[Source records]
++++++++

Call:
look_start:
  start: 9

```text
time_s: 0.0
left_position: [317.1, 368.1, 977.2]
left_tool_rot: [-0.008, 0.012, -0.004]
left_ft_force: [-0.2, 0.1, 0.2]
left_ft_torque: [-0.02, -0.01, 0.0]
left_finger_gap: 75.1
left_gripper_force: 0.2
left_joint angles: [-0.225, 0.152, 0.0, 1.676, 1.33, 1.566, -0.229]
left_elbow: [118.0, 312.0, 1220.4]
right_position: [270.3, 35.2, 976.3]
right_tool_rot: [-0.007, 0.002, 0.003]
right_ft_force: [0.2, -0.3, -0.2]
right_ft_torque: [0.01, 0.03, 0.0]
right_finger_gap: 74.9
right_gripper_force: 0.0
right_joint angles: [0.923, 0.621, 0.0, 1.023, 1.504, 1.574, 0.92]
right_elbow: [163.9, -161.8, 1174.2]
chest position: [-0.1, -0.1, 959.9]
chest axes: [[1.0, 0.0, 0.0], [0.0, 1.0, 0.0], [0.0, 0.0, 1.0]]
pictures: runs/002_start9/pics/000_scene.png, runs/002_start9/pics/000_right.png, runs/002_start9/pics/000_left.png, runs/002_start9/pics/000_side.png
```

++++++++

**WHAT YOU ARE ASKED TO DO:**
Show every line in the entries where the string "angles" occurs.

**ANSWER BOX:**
left_joint angles: [-0.225, 0.152, 0.0, 1.676, 1.33, 1.566, -0.229]
right_joint angles: [0.923, 0.621, 0.0, 1.023, 1.504, 1.574, 0.92]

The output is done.